Warning: Poisonous Paint On The Market

Many paints sold in Ghana for household use have been identified to contain toxic metal lead that causes lead poisoning and fatalities, especially among children.

A study by the United Nation Environmental Protection indicated that a total of 18 cans of new enamel decorative paints, which were purchased from retail shops in Accra, contain as high as 90ppm.

To raise awareness on the issue of lead poisoning, Ecological Restorations, an NGO, in collaboration with the Global Environment Facility Small Grants Programme, (GEF/SGP) and the United Nations Development Programme, has joined the rest of the world to mark this year’s international Lead Poisoning Prevention Week.

“It is essential for our society to respond to this global challenge and make the phase out of lead paint a top public priority. We must act with urgency as the health of our children can be permanently and irreversibly damaged even at very low exposures to lead,” said Emmanuel Odjam-Akumatey, Executive Director, Ecological Restorations.

He said lead is considered by the World Health Organization as one of the 10 chemicals of major public health concern, and it includes 48 chemicals that could potentially pose unreasonable risks of public health, workplace and environment.

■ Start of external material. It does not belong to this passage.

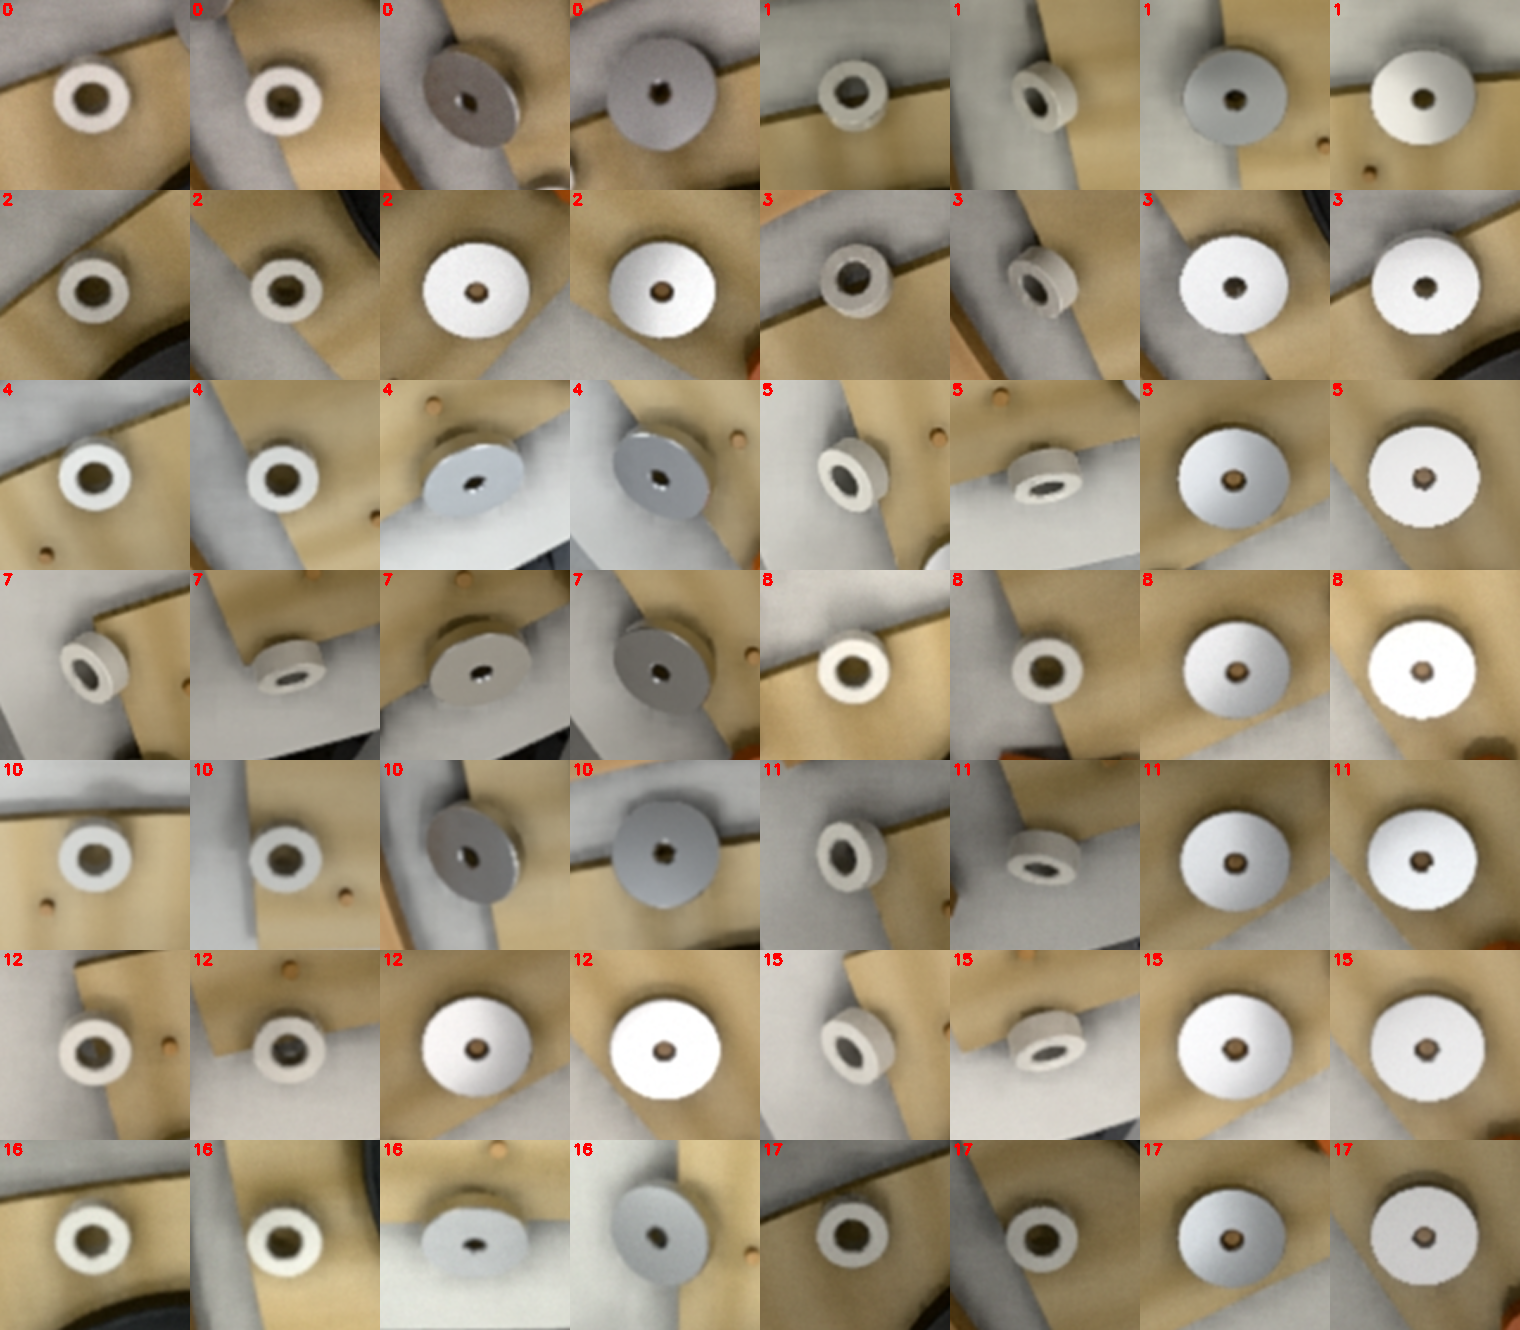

He said government needs to adopt holistic measures in collaborating with the paint industry and civil society for a regulation framework that will eventually phase out lead paint in tune with the global concerted effort to get rid of such paints.

Some of the exposures, he said, are lead added to petrol and lead from an active industry such as mining, lead from drinking water systems and lead in electronic waste.

Mr. George Ortsin, the National Co-ordinator of GEF Small Grant Programme of UNDP, called for concerted efforts by Ghana to meet the 2020 deadline by WHO to eliminate lead paint.

He said although paints containing high lead have been banned in developing countries like the United States of America, developing countries like Ghana still use them.